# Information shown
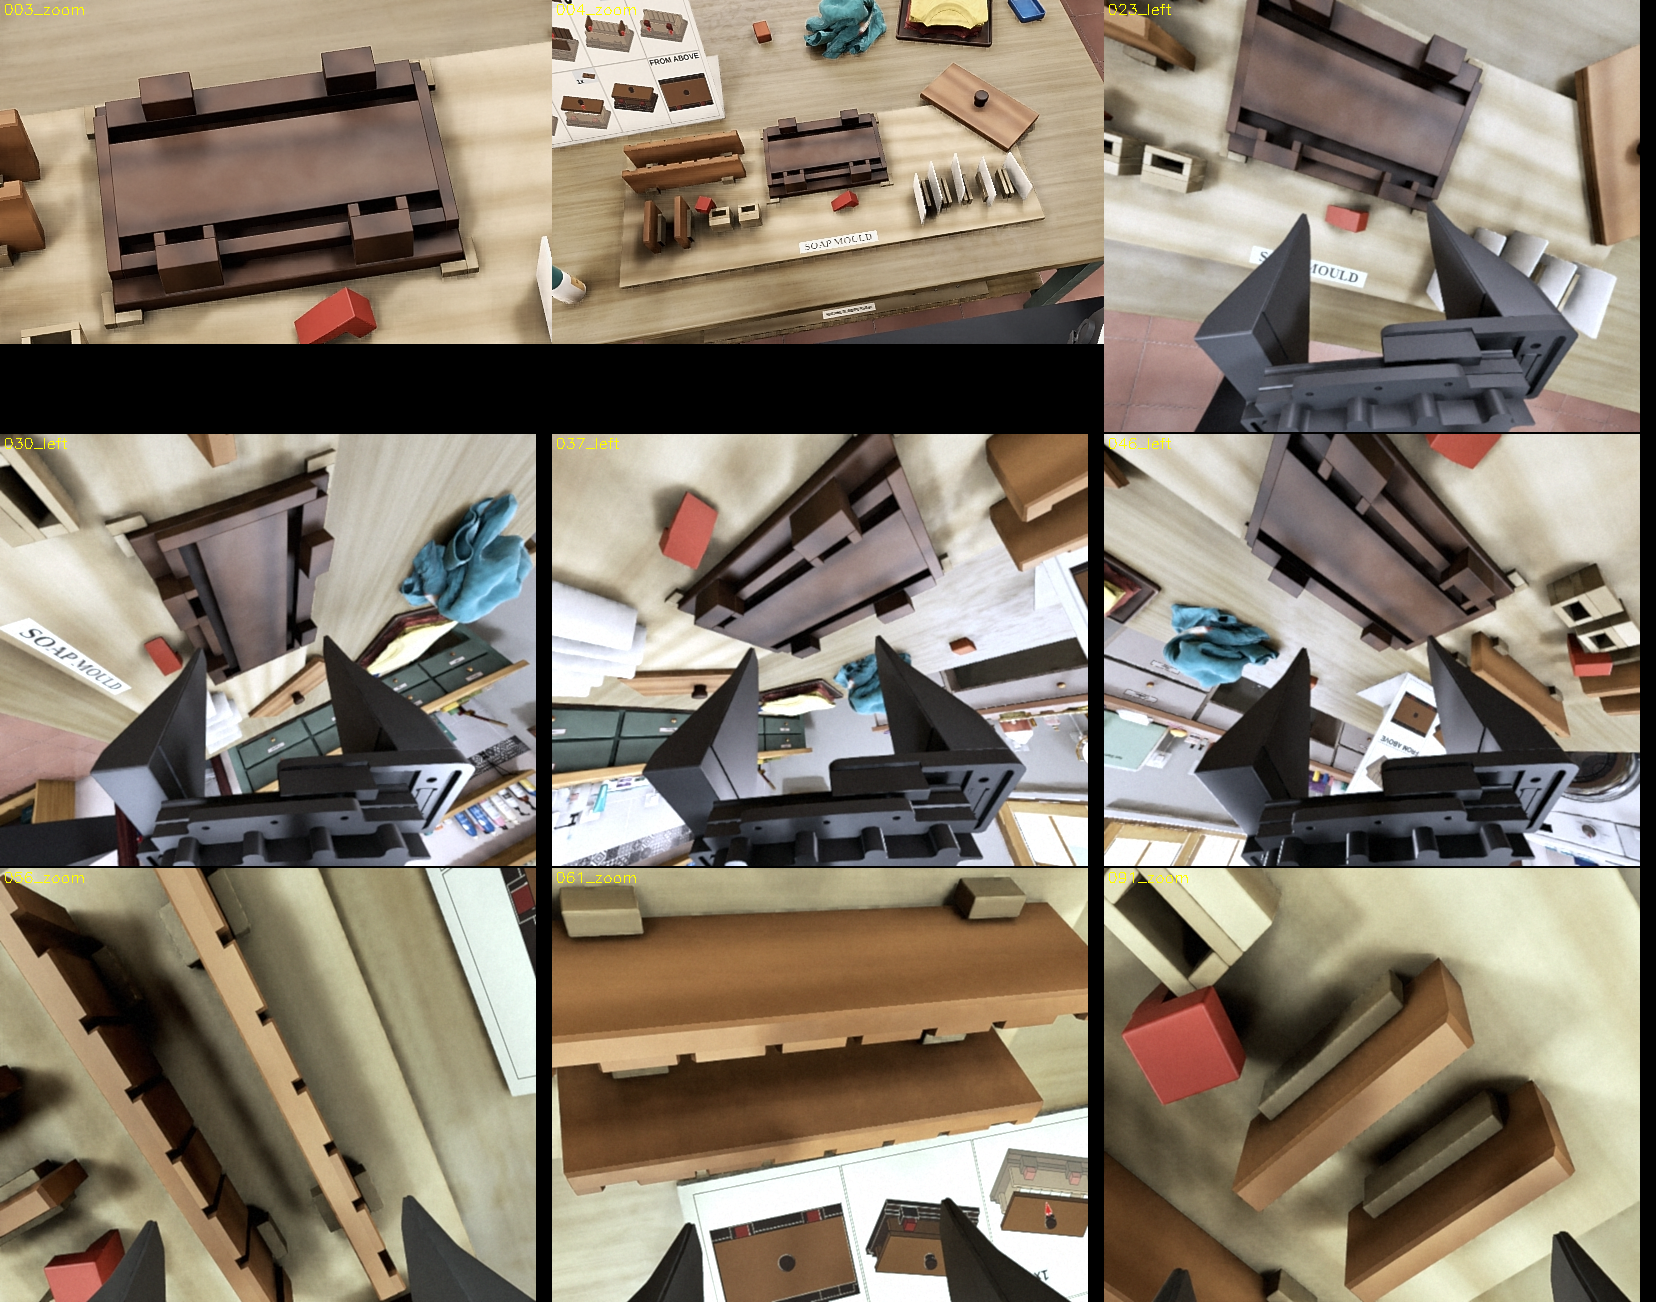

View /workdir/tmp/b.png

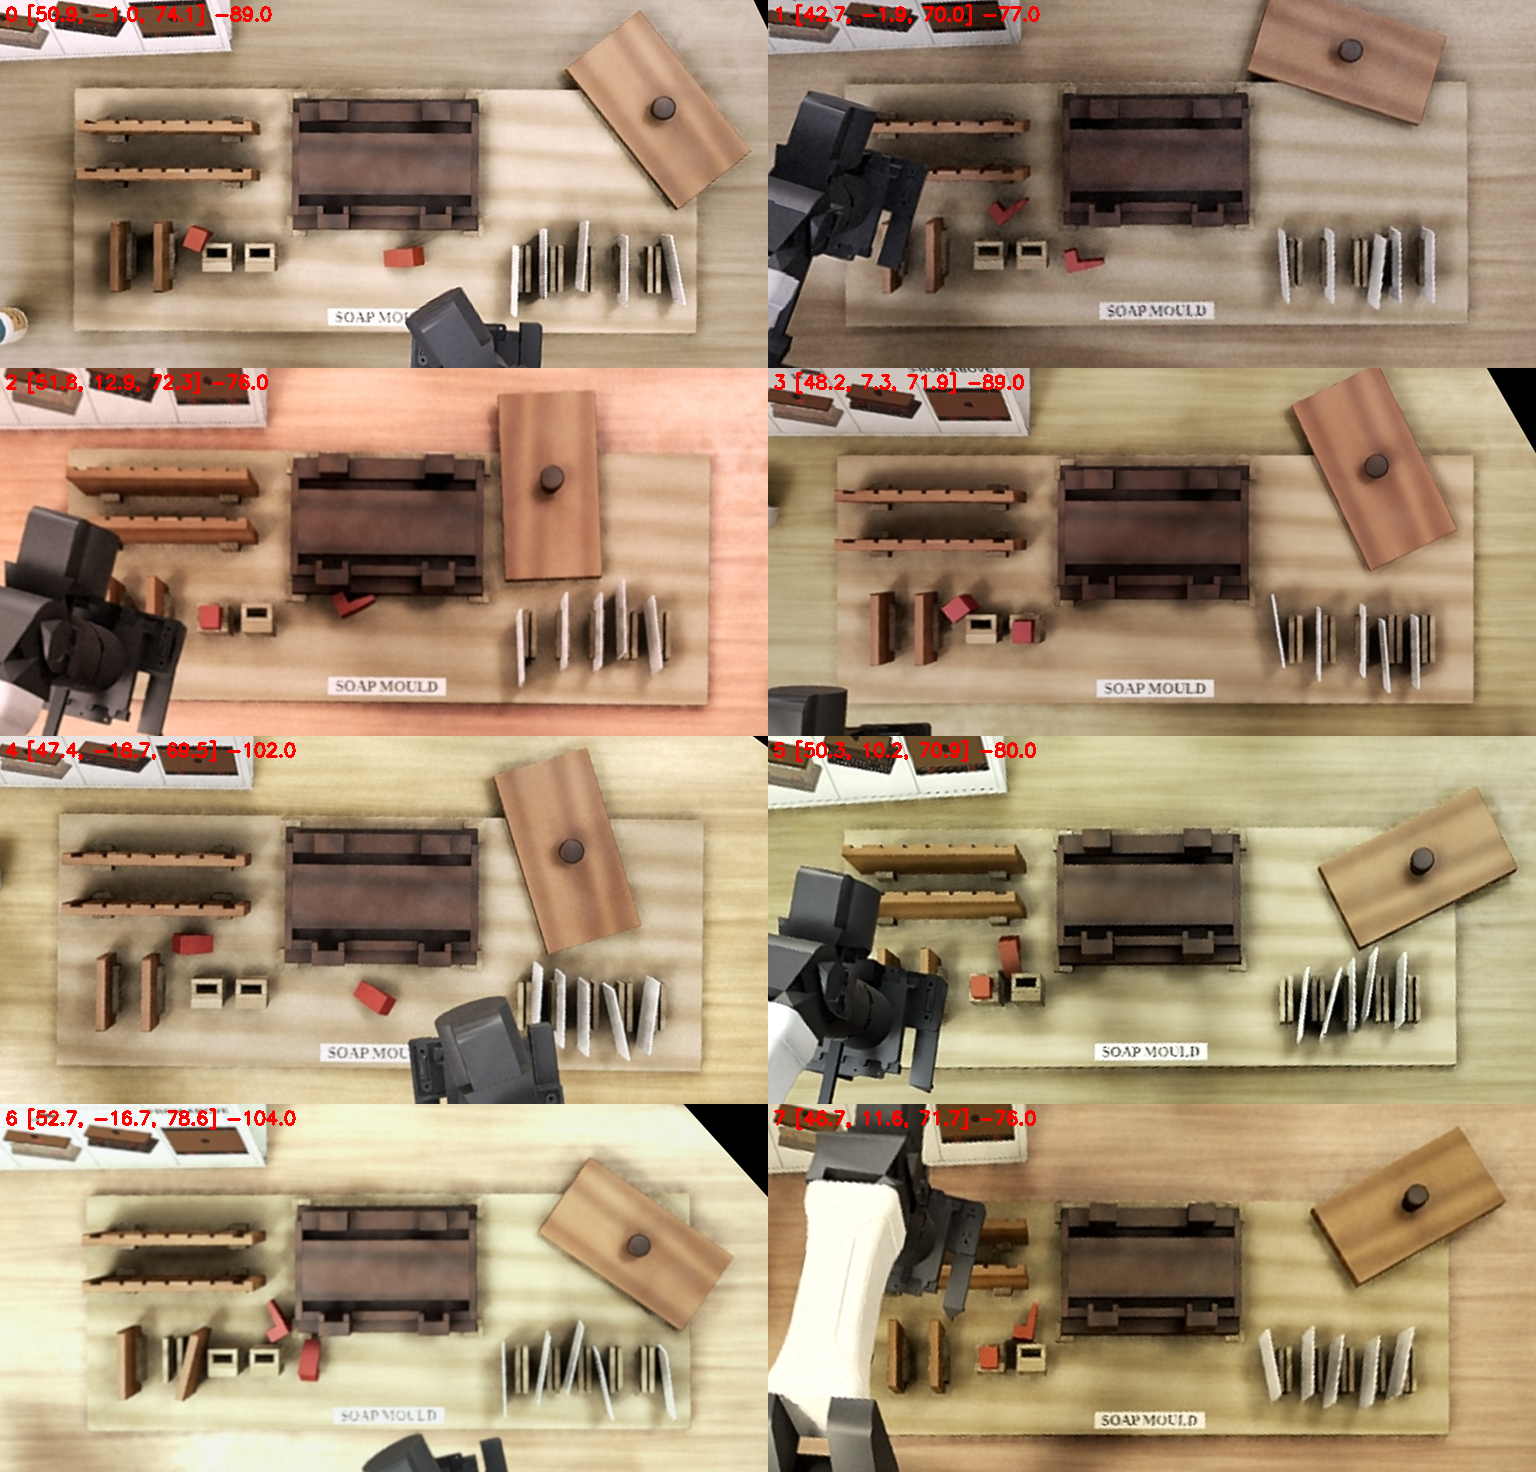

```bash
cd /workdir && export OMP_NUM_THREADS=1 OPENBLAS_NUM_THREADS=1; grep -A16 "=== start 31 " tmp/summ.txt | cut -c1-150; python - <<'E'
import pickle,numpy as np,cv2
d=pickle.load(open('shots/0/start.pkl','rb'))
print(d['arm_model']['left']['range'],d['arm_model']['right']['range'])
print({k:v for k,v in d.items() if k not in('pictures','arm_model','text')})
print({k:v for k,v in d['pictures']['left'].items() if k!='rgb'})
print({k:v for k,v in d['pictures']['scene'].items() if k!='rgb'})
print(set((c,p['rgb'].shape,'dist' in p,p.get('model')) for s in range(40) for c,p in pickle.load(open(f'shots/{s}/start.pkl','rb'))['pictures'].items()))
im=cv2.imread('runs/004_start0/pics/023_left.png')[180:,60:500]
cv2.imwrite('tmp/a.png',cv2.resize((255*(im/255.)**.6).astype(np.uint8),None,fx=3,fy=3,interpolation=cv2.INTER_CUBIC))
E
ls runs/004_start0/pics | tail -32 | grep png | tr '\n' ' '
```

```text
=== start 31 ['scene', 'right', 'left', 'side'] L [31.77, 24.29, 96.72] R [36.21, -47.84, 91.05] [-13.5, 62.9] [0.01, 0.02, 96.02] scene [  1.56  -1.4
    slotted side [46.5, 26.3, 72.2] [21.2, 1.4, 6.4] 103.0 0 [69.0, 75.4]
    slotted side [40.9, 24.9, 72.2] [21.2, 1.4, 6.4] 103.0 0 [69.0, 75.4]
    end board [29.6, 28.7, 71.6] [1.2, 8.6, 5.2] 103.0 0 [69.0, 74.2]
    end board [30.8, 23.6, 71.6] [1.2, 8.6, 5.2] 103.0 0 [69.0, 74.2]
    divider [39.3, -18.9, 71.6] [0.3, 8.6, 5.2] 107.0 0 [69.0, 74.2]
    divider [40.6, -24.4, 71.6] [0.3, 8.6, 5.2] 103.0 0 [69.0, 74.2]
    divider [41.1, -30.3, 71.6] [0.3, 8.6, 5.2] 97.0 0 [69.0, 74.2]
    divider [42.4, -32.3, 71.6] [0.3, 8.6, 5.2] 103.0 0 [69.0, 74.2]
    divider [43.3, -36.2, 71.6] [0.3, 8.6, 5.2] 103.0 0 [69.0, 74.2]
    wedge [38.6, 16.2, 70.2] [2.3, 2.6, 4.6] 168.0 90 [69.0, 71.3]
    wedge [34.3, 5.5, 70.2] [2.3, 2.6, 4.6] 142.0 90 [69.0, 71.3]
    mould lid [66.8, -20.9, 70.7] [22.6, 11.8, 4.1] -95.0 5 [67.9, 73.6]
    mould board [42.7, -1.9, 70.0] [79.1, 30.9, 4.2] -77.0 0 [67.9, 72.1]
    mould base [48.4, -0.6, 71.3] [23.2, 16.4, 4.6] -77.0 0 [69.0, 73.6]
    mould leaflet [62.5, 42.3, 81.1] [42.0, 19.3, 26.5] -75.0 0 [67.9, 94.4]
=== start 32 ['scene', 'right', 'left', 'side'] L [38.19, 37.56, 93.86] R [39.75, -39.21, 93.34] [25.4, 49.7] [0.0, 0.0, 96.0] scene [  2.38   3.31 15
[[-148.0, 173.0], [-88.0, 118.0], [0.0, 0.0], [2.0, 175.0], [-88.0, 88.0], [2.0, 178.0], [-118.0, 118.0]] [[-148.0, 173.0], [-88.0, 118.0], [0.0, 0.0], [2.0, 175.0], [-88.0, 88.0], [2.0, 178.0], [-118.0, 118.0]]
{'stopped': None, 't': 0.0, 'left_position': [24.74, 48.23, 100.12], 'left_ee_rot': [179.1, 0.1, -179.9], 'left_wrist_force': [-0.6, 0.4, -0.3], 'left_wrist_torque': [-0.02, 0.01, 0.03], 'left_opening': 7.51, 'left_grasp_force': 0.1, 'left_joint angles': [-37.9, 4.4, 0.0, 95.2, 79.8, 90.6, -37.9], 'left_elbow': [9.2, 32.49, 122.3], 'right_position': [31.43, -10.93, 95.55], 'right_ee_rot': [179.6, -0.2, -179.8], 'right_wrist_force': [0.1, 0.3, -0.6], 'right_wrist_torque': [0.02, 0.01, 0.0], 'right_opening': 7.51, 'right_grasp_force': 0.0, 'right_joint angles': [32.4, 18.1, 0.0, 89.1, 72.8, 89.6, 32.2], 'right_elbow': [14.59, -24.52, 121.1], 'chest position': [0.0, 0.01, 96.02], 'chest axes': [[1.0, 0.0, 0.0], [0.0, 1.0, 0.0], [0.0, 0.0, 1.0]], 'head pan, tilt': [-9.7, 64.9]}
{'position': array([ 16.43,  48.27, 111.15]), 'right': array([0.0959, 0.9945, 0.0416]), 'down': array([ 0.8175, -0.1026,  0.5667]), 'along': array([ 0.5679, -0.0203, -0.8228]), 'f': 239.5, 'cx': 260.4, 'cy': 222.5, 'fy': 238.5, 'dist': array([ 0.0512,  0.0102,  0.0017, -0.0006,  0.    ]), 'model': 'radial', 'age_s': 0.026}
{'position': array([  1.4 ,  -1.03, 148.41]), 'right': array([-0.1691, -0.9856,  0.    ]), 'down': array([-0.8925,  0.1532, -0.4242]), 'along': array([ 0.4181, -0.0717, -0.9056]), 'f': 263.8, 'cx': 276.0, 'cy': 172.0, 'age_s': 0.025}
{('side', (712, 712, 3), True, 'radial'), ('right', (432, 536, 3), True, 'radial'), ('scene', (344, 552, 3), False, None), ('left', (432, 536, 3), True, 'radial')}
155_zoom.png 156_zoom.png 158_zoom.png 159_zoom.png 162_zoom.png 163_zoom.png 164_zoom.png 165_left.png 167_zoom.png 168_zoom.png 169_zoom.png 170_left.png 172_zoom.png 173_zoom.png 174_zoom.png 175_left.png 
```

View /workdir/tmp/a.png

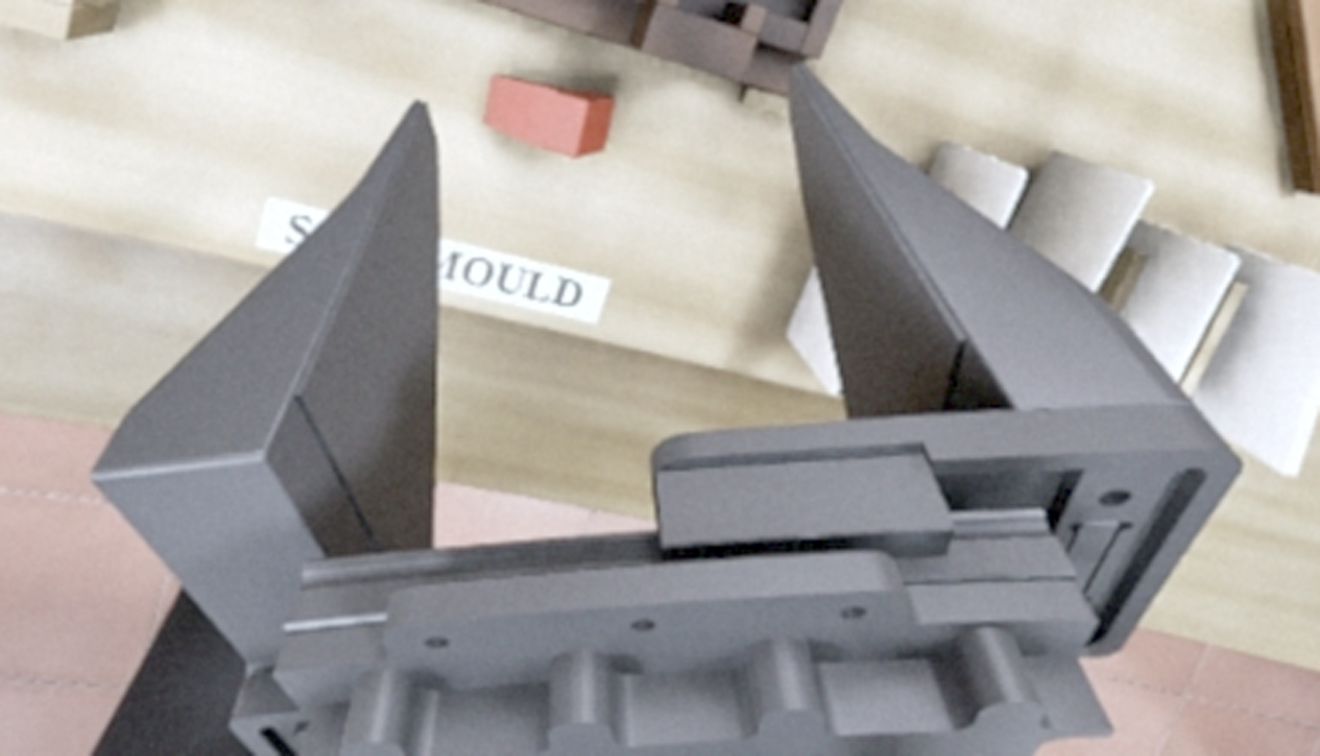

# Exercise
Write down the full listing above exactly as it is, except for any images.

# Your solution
View /workdir/tmp/b.png


```bash
cd /workdir && export OMP_NUM_THREADS=1 OPENBLAS_NUM_THREADS=1; grep -A16 "=== start 31 " tmp/summ.txt | cut -c1-150; python - <<'E'
import pickle,numpy as np,cv2
d=pickle.load(open('shots/0/start.pkl','rb'))
print(d['arm_model']['left']['range'],d['arm_model']['right']['range'])
print({k:v for k,v in d.items() if k not in('pictures','arm_model','text')})
print({k:v for k,v in d['pictures']['left'].items() if k!='rgb'})
print({k:v for k,v in d['pictures']['scene'].items() if k!='rgb'})
print(set((c,p['rgb'].shape,'dist' in p,p.get('model')) for s in range(40) for c,p in pickle.load(open(f'shots/{s}/start.pkl','rb'))['pictures'].items()))
im=cv2.imread('runs/004_start0/pics/023_left.png')[180:,60:500]
cv2.imwrite('tmp/a.png',cv2.resize((255*(im/255.)**.6).astype(np.uint8),None,fx=3,fy=3,interpolation=cv2.INTER_CUBIC))
E
ls runs/004_start0/pics | tail -32 | grep png | tr '\n' ' '
```

```text
=== start 31 ['scene', 'right', 'left', 'side'] L [31.77, 24.29, 96.72] R [36.21, -47.84, 91.05] [-13.5, 62.9] [0.01, 0.02, 96.02] scene [  1.56  -1.4
    slotted side [46.5, 26.3, 72.2] [21.2, 1.4, 6.4] 103.0 0 [69.0, 75.4]
    slotted side [40.9, 24.9, 72.2] [21.2, 1.4, 6.4] 103.0 0 [69.0, 75.4]
    end board [29.6, 28.7, 71.6] [1.2, 8.6, 5.2] 103.0 0 [69.0, 74.2]
    end board [30.8, 23.6, 71.6] [1.2, 8.6, 5.2] 103.0 0 [69.0, 74.2]
    divider [39.3, -18.9, 71.6] [0.3, 8.6, 5.2] 107.0 0 [69.0, 74.2]
    divider [40.6, -24.4, 71.6] [0.3, 8.6, 5.2] 103.0 0 [69.0, 74.2]
    divider [41.1, -30.3, 71.6] [0.3, 8.6, 5.2] 97.0 0 [69.0, 74.2]
    divider [42.4, -32.3, 71.6] [0.3, 8.6, 5.2] 103.0 0 [69.0, 74.2]
    divider [43.3, -36.2, 71.6] [0.3, 8.6, 5.2] 103.0 0 [69.0, 74.2]
    wedge [38.6, 16.2, 70.2] [2.3, 2.6, 4.6] 168.0 90 [69.0, 71.3]
    wedge [34.3, 5.5, 70.2] [2.3, 2.6, 4.6] 142.0 90 [69.0, 71.3]
    mould lid [66.8, -20.9, 70.7] [22.6, 11.8, 4.1] -95.0 5 [67.9, 73.6]
    mould board [42.7, -1.9, 70.0] [79.1, 30.9, 4.2] -77.0 0 [67.9, 72.1]
    mould base [48.4, -0.6, 71.3] [23.2, 16.4, 4.6] -77.0 0 [69.0, 73.6]
    mould leaflet [62.5, 42.3, 81.1] [42.0, 19.3, 26.5] -75.0 0 [67.9, 94.4]
=== start 32 ['scene', 'right', 'left', 'side'] L [38.19, 37.56, 93.86] R [39.75, -39.21, 93.34] [25.4, 49.7] [0.0, 0.0, 96.0] scene [  2.38   3.31 15
[[-148.0, 173.0], [-88.0, 118.0], [0.0, 0.0], [2.0, 175.0], [-88.0, 88.0], [2.0, 178.0], [-118.0, 118.0]] [[-148.0, 173.0], [-88.0, 118.0], [0.0, 0.0], [2.0, 175.0], [-88.0, 88.0], [2.0, 178.0], [-118.0, 118.0]]
{'stopped': None, 't': 0.0, 'left_position': [24.74, 48.23, 100.12], 'left_ee_rot': [179.1, 0.1, -179.9], 'left_wrist_force': [-0.6, 0.4, -0.3], 'left_wrist_torque': [-0.02, 0.01, 0.03], 'left_opening': 7.51, 'left_grasp_force': 0.1, 'left_joint angles': [-37.9, 4.4, 0.0, 95.2, 79.8, 90.6, -37.9], 'left_elbow': [9.2, 32.49, 122.3], 'right_position': [31.43, -10.93, 95.55], 'right_ee_rot': [179.6, -0.2, -179.8], 'right_wrist_force': [0.1, 0.3, -0.6], 'right_wrist_torque': [0.02, 0.01, 0.0], 'right_opening': 7.51, 'right_grasp_force': 0.0, 'right_joint angles': [32.4, 18.1, 0.0, 89.1, 72.8, 89.6, 32.2], 'right_elbow': [14.59, -24.52, 121.1], 'chest position': [0.0, 0.01, 96.02], 'chest axes': [[1.0, 0.0, 0.0], [0.0, 1.0, 0.0], [0.0, 0.0, 1.0]], 'head pan, tilt': [-9.7, 64.9]}
{'position': array([ 16.43,  48.27, 111.15]), 'right': array([0.0959, 0.9945, 0.0416]), 'down': array([ 0.8175, -0.1026,  0.5667]), 'along': array([ 0.5679, -0.0203, -0.8228]), 'f': 239.5, 'cx': 260.4, 'cy': 222.5, 'fy': 238.5, 'dist': array([ 0.0512,  0.0102,  0.0017, -0.0006,  0.    ]), 'model': 'radial', 'age_s': 0.026}
{'position': array([  1.4 ,  -1.03, 148.41]), 'right': array([-0.1691, -0.9856,  0.    ]), 'down': array([-0.8925,  0.1532, -0.4242]), 'along': array([ 0.4181, -0.0717, -0.9056]), 'f': 263.8, 'cx': 276.0, 'cy': 172.0, 'age_s': 0.025}
{('side', (712, 712, 3), True, 'radial'), ('right', (432, 536, 3), True, 'radial'), ('scene', (344, 552, 3), False, None), ('left', (432, 536, 3), True, 'radial')}
155_zoom.png 156_zoom.png 158_zoom.png 159_zoom.png 162_zoom.png 163_zoom.png 164_zoom.png 165_left.png 167_zoom.png 168_zoom.png 169_zoom.png 170_left.png 172_zoom.png 173_zoom.png 174_zoom.png 175_left.png 
```

View /workdir/tmp/a.png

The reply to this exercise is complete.